Having flashbacks to my color theory class in college.

Progress Update: Color.

Working on color schemes. My thought process: 18 existing bus lines, plus I want to leave room for expansion without having to change existing colors. This is a little bit overwhelming. The existing map uses several colors that are virtually indistinguishable, and I’m doing my best to avoid that. 

Also I kind of want to print this on a huge canvas and hang it in my living room.

Just a little more process. Merging real-world information with my styles, adjusting accordingly. The route lines have gotten slimmer in proportion to the streets themselves to simplify complex intersections and interchanges, and to keep things from getting muddled when you view the map as a whole. 

A few personal thoughts on Bus Maps as opposed to other transit types:

Whereas a rail map concerns itself mostly with the rail line itself, a bus line is all about navigating the actual streets.

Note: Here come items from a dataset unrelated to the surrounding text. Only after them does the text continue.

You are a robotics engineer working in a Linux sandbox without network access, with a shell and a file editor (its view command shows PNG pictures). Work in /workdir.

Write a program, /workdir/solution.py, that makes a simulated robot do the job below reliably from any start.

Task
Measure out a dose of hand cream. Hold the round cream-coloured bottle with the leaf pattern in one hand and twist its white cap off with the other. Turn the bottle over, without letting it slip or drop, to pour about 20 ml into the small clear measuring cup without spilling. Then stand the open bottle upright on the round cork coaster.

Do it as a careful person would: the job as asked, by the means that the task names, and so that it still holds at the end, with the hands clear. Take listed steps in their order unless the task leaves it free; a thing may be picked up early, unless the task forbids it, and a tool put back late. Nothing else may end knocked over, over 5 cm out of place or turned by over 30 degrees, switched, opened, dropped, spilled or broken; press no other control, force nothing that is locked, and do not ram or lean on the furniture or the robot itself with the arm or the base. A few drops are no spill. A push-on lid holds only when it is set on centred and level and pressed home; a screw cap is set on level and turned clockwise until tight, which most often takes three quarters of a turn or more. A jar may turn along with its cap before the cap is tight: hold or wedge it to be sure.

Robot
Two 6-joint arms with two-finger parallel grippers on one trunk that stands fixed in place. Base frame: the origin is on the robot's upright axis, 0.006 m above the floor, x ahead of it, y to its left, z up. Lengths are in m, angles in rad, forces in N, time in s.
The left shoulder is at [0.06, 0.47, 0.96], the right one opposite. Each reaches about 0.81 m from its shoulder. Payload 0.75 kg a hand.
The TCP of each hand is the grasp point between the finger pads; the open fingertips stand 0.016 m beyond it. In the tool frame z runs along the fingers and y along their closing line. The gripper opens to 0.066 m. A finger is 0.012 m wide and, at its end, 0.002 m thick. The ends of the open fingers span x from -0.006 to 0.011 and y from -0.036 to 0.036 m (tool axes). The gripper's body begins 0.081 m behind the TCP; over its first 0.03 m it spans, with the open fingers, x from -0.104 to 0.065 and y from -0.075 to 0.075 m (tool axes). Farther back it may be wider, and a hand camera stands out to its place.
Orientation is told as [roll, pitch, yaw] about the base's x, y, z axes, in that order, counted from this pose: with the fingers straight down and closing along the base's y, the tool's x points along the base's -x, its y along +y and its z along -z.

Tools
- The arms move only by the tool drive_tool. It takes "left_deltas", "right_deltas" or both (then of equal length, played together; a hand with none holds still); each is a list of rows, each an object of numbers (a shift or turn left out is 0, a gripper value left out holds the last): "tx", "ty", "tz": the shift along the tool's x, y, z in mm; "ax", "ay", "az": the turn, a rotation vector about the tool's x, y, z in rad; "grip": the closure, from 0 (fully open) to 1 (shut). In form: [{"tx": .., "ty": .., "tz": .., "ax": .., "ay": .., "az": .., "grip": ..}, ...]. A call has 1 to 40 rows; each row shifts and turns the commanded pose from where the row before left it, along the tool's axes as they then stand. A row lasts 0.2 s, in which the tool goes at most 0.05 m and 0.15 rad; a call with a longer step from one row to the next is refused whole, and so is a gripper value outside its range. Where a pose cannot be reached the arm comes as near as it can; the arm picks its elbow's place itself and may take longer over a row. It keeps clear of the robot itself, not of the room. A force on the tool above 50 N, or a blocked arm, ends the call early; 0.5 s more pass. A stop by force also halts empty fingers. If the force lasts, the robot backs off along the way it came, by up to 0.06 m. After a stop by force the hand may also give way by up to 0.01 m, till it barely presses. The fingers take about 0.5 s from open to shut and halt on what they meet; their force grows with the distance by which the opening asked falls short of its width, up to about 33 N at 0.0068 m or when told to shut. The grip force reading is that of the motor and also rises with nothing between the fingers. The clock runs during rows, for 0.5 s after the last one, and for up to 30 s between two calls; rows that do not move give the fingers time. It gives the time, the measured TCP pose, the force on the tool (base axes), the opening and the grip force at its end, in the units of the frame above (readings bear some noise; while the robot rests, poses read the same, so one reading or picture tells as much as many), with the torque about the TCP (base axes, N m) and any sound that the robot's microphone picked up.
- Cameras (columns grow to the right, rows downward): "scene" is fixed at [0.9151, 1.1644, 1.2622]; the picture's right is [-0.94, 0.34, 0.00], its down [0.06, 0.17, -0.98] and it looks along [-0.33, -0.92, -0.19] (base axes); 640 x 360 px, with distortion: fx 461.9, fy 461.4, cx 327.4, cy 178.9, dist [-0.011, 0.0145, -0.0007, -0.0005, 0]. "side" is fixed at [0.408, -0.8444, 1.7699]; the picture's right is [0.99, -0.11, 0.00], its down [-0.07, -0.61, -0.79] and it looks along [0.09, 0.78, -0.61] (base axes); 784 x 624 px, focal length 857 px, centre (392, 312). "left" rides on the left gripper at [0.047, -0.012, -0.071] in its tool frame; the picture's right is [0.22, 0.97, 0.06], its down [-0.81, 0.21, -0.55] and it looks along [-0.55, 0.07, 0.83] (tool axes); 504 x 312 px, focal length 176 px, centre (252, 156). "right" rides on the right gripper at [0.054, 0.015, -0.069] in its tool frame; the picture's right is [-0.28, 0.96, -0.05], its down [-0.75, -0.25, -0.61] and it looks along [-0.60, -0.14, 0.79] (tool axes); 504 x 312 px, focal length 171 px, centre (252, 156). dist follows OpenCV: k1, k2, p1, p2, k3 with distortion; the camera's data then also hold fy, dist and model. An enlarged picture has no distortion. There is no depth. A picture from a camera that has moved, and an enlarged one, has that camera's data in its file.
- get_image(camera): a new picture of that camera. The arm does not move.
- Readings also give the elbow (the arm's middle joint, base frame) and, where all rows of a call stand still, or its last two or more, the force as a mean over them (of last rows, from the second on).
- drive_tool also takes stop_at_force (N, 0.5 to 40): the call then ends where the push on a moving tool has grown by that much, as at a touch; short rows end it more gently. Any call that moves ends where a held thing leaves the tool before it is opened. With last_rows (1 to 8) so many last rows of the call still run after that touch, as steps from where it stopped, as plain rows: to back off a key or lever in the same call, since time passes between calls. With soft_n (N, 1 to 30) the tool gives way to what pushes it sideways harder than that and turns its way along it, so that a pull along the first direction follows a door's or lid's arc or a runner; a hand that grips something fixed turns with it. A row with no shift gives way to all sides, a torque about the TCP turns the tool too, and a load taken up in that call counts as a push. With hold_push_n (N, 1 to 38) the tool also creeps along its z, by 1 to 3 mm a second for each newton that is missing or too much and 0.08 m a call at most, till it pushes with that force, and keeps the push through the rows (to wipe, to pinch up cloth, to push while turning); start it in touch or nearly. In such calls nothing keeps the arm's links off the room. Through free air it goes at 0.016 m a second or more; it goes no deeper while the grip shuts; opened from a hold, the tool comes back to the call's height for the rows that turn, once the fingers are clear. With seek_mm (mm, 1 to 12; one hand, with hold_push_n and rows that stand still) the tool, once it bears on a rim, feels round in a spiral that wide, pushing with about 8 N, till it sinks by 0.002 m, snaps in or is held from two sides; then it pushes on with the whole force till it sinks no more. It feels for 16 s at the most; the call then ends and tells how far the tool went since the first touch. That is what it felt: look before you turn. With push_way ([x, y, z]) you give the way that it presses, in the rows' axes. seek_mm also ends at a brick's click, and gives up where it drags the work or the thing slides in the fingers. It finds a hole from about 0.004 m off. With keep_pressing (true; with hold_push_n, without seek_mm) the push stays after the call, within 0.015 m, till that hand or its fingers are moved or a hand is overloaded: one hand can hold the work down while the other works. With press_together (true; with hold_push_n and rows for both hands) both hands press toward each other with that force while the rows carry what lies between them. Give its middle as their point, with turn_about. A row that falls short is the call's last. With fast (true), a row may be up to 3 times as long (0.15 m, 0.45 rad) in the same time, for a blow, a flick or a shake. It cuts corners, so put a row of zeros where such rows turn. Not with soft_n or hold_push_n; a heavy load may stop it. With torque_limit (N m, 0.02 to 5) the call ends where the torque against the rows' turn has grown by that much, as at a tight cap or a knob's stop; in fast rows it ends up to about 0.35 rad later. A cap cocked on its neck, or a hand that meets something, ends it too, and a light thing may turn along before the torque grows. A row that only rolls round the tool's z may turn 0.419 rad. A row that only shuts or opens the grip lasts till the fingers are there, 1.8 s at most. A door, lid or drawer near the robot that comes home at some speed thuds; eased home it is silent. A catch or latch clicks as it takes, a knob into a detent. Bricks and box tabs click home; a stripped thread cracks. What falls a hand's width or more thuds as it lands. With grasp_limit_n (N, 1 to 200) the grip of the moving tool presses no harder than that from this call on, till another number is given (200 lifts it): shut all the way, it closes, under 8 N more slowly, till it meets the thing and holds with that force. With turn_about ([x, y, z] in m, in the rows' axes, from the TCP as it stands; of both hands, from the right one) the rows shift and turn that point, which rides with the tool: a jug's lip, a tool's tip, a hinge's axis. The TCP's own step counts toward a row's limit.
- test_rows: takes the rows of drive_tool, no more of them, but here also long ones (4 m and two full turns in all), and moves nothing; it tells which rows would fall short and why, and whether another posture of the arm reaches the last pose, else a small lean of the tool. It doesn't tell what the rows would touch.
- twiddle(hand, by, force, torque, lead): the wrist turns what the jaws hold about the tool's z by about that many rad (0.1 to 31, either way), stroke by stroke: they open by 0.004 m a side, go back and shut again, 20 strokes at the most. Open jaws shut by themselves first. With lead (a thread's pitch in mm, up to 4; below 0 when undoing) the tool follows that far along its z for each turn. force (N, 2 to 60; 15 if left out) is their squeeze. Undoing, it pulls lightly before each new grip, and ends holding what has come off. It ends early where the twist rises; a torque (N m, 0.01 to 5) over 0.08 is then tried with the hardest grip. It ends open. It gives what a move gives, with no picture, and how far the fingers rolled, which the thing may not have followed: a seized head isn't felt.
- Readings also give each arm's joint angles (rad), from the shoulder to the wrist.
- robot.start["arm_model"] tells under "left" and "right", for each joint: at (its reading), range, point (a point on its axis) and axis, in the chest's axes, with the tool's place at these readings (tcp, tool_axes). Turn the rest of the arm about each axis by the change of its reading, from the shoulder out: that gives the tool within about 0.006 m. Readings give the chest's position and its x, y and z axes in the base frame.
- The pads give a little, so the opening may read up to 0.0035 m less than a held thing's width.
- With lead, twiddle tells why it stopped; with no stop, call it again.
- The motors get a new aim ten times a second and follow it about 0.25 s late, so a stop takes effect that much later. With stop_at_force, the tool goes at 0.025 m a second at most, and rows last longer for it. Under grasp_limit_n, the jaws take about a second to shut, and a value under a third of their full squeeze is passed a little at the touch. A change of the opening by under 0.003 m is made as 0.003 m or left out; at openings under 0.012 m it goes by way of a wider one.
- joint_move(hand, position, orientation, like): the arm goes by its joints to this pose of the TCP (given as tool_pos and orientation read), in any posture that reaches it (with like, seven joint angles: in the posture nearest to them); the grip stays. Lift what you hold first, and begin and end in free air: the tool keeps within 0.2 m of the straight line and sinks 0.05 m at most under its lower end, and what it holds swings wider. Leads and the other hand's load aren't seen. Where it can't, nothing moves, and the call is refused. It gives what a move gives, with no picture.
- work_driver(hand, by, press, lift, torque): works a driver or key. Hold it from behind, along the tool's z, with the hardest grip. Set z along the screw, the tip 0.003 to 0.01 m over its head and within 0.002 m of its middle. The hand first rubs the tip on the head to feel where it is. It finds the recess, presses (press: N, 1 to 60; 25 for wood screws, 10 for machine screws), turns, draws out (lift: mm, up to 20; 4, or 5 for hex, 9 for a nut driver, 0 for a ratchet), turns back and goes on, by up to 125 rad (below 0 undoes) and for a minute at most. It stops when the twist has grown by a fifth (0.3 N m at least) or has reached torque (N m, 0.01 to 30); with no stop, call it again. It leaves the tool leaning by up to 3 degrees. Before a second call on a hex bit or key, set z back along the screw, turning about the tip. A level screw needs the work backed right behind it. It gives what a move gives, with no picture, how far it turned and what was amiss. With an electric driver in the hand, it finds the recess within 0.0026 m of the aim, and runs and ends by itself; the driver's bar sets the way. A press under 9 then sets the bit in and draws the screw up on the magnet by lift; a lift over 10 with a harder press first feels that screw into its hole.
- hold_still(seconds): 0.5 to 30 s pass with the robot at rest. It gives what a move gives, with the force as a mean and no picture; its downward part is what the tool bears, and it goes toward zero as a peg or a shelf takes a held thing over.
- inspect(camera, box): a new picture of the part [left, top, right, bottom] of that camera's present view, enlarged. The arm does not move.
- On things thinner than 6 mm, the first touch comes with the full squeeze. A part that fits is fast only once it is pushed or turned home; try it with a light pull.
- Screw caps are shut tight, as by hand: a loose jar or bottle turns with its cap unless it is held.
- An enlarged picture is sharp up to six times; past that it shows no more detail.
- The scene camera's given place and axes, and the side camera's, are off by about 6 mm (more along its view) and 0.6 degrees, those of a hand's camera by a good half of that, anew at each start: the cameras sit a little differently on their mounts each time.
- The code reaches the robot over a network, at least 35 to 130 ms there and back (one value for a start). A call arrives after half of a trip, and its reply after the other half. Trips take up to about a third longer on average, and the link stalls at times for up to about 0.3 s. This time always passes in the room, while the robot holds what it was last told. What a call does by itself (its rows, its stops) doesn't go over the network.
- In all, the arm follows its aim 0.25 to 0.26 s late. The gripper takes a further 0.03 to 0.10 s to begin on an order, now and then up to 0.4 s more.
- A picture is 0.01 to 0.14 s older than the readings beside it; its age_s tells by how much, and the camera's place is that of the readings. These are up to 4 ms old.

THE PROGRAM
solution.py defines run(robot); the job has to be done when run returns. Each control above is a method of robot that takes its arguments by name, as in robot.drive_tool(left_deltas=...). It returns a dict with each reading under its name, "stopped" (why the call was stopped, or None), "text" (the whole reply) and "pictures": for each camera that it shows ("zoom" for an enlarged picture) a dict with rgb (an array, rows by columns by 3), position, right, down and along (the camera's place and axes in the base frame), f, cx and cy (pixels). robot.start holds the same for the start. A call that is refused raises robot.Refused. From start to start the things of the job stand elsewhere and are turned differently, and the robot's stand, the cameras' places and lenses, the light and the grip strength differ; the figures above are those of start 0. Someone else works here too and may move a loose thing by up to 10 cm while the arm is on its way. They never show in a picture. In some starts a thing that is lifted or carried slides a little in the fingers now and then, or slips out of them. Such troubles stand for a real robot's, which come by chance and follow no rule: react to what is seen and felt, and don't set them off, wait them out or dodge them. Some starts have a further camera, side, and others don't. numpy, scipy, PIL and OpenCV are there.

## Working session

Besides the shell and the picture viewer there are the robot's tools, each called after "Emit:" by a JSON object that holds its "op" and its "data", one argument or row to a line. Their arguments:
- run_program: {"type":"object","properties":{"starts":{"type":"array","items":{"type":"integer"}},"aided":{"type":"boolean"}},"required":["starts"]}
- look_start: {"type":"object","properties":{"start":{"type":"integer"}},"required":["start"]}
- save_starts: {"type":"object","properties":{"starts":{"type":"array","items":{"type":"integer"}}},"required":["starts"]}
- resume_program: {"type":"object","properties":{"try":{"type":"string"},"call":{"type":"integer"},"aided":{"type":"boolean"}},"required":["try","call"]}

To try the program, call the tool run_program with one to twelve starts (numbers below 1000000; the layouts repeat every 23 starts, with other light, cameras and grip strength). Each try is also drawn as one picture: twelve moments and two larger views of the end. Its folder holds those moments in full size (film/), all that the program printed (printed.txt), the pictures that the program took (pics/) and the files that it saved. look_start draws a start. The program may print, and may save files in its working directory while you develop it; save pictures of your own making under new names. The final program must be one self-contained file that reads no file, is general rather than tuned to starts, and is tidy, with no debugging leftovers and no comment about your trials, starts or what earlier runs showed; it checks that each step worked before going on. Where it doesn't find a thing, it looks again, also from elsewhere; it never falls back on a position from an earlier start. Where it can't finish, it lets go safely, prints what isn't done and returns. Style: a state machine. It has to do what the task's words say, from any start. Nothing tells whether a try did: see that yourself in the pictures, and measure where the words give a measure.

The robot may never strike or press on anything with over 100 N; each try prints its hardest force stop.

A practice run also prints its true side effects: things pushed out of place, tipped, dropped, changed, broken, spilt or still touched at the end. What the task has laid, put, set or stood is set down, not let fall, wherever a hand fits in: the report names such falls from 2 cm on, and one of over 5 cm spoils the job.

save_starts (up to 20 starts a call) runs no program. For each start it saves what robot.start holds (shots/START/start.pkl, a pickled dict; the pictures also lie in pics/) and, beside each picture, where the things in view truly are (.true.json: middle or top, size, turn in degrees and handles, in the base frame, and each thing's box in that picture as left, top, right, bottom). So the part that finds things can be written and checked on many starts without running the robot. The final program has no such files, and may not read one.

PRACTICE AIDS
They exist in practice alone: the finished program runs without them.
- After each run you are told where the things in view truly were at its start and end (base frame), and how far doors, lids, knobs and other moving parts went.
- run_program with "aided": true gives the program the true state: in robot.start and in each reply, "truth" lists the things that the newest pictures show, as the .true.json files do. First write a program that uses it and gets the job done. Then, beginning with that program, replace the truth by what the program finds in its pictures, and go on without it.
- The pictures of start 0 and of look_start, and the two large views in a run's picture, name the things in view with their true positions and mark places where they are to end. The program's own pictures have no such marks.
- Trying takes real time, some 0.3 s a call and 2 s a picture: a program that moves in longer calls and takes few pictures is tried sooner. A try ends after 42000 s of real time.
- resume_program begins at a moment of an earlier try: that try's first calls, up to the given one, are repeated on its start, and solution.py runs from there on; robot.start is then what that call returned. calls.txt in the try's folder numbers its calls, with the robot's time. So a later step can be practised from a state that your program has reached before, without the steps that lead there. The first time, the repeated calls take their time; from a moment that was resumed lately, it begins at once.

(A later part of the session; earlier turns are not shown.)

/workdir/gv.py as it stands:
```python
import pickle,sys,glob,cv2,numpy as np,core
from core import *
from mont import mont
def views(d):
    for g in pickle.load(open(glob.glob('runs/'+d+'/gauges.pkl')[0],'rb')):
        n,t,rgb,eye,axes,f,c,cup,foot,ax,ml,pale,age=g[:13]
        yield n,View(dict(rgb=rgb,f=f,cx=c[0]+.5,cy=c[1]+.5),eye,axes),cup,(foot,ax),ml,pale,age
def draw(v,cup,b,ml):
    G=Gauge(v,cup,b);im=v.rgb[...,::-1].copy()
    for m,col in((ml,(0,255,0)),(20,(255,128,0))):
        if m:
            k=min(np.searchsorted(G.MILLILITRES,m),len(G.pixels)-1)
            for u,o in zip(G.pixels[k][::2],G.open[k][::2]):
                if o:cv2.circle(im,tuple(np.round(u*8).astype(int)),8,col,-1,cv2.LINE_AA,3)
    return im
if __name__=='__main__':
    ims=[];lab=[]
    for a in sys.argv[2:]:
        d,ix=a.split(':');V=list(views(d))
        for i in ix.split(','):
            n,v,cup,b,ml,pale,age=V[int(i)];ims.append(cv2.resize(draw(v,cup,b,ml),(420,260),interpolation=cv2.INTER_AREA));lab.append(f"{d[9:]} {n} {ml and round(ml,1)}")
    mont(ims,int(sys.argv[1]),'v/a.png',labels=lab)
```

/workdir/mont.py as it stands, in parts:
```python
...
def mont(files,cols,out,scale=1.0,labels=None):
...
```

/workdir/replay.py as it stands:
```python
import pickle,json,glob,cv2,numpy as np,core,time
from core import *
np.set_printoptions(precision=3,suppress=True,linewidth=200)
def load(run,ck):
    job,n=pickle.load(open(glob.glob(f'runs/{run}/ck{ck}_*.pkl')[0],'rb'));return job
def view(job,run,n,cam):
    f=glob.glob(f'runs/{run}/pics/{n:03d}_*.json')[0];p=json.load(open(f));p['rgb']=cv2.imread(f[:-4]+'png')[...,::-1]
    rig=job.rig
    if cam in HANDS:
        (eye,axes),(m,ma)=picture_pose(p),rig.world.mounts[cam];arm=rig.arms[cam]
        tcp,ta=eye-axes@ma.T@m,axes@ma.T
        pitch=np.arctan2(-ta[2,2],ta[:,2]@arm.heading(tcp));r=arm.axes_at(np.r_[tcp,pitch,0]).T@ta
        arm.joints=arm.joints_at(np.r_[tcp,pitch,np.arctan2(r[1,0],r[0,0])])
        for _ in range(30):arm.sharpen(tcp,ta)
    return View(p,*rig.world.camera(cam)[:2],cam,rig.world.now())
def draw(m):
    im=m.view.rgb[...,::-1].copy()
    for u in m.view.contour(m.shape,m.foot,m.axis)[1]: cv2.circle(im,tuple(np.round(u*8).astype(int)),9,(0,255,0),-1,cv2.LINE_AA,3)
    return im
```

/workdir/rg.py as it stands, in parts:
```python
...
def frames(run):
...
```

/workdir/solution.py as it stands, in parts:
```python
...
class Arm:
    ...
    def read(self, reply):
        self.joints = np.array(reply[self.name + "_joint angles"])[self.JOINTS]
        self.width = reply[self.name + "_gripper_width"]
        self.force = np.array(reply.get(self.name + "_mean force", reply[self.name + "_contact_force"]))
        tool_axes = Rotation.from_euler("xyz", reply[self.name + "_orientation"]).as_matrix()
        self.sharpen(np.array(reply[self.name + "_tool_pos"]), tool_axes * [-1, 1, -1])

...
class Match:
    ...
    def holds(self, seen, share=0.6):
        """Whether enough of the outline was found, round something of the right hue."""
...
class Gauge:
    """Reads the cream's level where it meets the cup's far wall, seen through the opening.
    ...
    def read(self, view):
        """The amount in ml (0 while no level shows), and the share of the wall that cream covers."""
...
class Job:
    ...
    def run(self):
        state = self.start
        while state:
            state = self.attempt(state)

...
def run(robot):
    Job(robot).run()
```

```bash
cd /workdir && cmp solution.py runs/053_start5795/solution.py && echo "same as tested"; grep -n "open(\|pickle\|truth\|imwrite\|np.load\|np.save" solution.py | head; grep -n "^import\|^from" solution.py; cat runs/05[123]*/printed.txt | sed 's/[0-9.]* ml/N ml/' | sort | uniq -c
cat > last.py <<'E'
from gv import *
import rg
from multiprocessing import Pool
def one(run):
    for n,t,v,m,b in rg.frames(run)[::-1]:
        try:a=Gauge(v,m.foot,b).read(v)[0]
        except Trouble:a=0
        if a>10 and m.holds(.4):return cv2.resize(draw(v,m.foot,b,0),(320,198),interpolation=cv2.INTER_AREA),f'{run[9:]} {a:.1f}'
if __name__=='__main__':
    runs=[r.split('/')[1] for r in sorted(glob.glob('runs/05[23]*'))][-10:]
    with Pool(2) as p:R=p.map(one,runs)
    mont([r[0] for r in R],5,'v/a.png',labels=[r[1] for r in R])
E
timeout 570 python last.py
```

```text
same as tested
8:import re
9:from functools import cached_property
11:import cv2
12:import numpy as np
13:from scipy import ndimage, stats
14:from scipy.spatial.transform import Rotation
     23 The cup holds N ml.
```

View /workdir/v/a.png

As this project develops I realize more and more that it’s a map of the city almost more than a map of the transit. There are elements of stylization of course — smoothing out interchanges, snapping the grid a bit, but ultimately the map has to represent the city. My goal is not just an elegant and beautiful transit map but also a completely useable map of the city. This is, after all, where the existing map fails so fundamentally — not as a transit diagram (though it certainly does fail there as well) but as a map.